Opvallend: geen van de aangeschreven internet- en hostingbedrijven deelt hoeveel malafide resellers er in hun klantenbestand zaten. ‘Het betreft bedrijfsgevoelige informatie die zij niet specifiek wensen te delen’, schrijft de minister.
Wel heeft ze van brancheorganisatie Dutch Cloud Community gehoord dat ‘enkele’ hostingproviders actie hebben ondernomen naar aanleiding van de brief en namenlijst. Ook zijn er gesprekken tussen de politie en de Dutch Cloud Community over mogelijkheden om signalen van malafide wederverkopers ‘structureler’ met hostingproviders te delen.
Aanpak
In 2021 waarschuwde de politie ook al voor bulletproof-hosters van Russische komaf die via de Nederlandse digitale infrastructuur 'zaken doen'. Op verzoek van de internetsector kwam de politie in 2022 met een lijst met namen van malifide resellers.

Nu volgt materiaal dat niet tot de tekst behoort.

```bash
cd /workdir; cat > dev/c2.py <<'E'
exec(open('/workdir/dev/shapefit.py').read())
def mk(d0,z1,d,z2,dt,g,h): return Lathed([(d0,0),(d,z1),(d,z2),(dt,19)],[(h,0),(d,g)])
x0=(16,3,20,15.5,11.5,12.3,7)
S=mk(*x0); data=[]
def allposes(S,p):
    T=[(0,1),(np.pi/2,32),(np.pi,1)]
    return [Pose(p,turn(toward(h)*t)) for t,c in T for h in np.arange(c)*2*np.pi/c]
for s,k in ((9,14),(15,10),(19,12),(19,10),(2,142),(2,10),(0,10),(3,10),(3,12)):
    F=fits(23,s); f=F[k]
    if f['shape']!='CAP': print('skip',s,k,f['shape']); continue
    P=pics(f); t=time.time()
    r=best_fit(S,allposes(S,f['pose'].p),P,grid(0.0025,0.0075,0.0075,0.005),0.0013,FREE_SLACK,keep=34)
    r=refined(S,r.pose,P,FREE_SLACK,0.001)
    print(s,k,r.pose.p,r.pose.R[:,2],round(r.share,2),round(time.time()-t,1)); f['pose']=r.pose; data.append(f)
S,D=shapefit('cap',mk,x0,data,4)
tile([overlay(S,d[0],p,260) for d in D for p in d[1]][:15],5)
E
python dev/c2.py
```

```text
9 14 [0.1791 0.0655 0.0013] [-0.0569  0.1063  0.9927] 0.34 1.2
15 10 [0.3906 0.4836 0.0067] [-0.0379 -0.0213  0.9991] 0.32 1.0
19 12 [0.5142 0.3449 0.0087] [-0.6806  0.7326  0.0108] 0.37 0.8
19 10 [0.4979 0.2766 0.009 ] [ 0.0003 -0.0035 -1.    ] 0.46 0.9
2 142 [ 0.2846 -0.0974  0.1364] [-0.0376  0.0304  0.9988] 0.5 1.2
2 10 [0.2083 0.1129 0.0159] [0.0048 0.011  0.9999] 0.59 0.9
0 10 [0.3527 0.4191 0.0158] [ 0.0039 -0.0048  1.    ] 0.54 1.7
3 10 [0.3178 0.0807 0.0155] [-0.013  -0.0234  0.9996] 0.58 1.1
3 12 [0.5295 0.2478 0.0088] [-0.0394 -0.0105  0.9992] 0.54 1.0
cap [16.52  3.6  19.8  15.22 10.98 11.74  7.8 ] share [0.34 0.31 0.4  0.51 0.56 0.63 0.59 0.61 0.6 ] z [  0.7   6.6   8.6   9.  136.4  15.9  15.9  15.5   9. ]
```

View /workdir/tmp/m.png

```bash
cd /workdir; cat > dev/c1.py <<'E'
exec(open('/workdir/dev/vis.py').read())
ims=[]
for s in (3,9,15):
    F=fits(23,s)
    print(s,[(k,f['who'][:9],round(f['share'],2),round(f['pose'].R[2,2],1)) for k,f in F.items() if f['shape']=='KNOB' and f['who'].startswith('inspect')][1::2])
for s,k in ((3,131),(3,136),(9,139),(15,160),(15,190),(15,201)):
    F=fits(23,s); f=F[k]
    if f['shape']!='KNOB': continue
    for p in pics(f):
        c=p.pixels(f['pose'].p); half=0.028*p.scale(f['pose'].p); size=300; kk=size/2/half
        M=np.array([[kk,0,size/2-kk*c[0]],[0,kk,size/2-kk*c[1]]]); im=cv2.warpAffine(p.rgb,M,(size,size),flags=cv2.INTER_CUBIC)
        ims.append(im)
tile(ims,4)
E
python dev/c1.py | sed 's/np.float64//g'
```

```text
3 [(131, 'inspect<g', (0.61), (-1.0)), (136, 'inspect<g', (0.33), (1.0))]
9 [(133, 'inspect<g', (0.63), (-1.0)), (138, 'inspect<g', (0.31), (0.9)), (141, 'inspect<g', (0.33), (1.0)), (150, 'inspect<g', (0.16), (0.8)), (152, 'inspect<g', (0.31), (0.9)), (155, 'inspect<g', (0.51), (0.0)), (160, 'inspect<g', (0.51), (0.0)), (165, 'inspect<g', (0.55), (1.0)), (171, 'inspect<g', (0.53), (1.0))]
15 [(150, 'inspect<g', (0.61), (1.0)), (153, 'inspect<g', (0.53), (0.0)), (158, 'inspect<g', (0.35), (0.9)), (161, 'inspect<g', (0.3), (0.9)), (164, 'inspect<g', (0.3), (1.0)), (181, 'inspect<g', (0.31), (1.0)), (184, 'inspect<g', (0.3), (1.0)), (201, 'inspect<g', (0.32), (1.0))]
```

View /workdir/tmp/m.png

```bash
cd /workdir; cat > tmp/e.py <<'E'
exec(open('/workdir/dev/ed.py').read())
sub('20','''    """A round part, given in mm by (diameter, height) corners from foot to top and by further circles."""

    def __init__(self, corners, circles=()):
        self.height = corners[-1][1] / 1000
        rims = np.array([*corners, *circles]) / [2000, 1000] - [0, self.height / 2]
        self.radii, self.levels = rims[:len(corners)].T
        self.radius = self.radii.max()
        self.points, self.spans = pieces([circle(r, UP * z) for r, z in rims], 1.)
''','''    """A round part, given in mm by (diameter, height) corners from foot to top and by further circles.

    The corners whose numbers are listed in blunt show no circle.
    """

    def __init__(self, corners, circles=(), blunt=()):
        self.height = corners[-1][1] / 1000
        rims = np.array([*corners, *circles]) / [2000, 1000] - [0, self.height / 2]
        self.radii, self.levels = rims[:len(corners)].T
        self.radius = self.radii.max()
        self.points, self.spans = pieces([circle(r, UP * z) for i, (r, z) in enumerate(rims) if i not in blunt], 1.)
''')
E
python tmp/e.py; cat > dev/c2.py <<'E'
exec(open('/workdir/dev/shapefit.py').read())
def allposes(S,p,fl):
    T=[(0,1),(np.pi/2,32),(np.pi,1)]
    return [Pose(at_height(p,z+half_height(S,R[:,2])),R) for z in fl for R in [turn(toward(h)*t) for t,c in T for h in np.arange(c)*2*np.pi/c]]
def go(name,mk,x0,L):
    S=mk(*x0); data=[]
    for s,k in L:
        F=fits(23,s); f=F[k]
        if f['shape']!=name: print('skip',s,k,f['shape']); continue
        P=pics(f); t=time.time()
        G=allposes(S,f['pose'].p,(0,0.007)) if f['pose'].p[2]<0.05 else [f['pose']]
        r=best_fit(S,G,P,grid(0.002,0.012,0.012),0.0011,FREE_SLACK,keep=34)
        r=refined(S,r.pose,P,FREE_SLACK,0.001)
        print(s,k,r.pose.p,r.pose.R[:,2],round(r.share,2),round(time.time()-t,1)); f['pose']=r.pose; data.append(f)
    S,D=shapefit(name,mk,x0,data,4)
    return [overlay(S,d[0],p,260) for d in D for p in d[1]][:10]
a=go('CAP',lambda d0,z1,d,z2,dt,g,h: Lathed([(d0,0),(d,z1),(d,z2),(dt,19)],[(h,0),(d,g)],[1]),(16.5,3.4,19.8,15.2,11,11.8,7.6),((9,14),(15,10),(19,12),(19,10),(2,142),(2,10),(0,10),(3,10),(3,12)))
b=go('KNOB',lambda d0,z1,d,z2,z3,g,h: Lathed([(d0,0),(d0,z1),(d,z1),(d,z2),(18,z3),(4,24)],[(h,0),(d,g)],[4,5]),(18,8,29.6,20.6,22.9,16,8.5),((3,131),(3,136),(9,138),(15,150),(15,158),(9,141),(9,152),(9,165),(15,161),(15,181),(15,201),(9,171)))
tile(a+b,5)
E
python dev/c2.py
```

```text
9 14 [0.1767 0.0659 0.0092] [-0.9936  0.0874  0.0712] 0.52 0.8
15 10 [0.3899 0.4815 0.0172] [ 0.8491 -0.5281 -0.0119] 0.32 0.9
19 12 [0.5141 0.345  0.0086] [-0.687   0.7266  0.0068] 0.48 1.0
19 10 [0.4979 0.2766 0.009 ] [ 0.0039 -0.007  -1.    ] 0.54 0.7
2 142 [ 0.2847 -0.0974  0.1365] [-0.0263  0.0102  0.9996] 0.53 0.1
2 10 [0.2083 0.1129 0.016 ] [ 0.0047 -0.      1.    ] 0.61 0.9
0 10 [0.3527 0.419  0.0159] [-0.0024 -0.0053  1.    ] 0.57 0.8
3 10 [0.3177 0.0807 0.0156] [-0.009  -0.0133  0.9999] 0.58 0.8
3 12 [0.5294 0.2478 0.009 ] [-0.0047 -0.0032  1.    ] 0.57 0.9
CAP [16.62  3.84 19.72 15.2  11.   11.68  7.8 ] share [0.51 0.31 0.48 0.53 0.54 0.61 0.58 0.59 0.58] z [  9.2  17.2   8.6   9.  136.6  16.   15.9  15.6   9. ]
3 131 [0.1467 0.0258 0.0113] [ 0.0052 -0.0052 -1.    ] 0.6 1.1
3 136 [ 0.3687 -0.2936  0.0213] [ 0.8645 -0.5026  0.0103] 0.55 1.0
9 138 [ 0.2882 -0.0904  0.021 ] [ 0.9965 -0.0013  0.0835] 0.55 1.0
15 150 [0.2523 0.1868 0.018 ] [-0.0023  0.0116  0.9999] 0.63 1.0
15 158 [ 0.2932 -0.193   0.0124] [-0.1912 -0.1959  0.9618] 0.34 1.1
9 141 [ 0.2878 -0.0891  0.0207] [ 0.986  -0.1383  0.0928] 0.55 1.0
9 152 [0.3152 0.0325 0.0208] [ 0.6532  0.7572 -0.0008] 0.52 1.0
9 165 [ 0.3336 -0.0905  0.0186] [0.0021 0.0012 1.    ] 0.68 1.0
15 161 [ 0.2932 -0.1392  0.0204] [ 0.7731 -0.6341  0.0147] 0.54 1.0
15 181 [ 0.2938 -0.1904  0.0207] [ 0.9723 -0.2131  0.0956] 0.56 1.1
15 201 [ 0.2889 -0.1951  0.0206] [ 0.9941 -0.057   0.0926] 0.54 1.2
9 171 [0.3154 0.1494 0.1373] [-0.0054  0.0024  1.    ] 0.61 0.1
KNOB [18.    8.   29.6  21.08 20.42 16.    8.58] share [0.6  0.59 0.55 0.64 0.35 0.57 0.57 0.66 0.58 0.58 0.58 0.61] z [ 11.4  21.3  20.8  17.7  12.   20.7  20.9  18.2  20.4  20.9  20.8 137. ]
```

In de brief van de minister staan vooral ‘oplossingsrichtingen’ die verkend worden. Het gaat bijvoorbeeld om het delen van informatie over criminele handelingen tussen het ministerie en de hostingsector. Dat gebeurt binnen het project Cleannetworks. Daarin delen de Stichting Nationale Beheersorganisatie Internet Providers en het ministerie informatie waardoor internet- en hostingproviders zich beter kunnen beveiligen tegen dreigingen. Het project krijgt geld van het ministerie en een securityfonds van de EU.
Ook de strafrechtelijke aanpak wordt onderzocht. In 2022 heeft het gerechtshof in Den Haag bepaald dat dienstverleners onder omstandigheden niet zijn uitgesloten van strafrechtelijke aansprakelijkheid, ook niet als zij geen bevel tot het ontoegankelijk maken van gegevens hebben ontvangen. ‘Deze uitspraak biedt mogelijkheden voor vervolging van hostingproviders die criminelen actief helpen', stelt de minister van justitie. 'Aanpassing van het Wetboek van Strafrecht is daarom op dit moment niet voorzien’, schrijft ze.
Gedragscode
Ook wil de rijksoverheid zelf het goede voorbeeld geven door alleen internet- en hostingdiensten in te kopen bij ‘verantwoorde leveranciers’. Het volgt bij inkoop ervan de Gedragscode Abusebestrijding. Aanbieders verklaren daarmee dat ze misbruik van hun infrastructuur proberen te voorkomen en daartoe voldoende maatregelen nemen. Ook wordt samen met Cleannetworks een keurmerk ontwikkeld dat de keuze voor verantwoorde leveranciers moet ondersteunen.
De bewindsvrouw schrijft ook dat partijen die domeinnaamregistratiediensten aanbieden, verplicht zijn om accurate domeinnaamregistratiegegevens bij te houden, zoals het e-mailadres en telefoonnummer van de afnemer. Maar ze houdt een slag om de arm. ‘Indien deze domeinnaamgegevens worden bijgehouden, kunnen de politie en het Openbaar Ministerie deze in het kader van een opsporingsonderzoek vorderen.’
Tot slot wijst de minister op de eigen verantwoordelijkheden van internet- en hosting-aanbieders: Naast de stappen die het OM en de politie zetten, is het tegengaan van het faciliteren van criminaliteit door hostingproviders een aandachtspunt voor de sector zelf, aldus Yeşilgöz.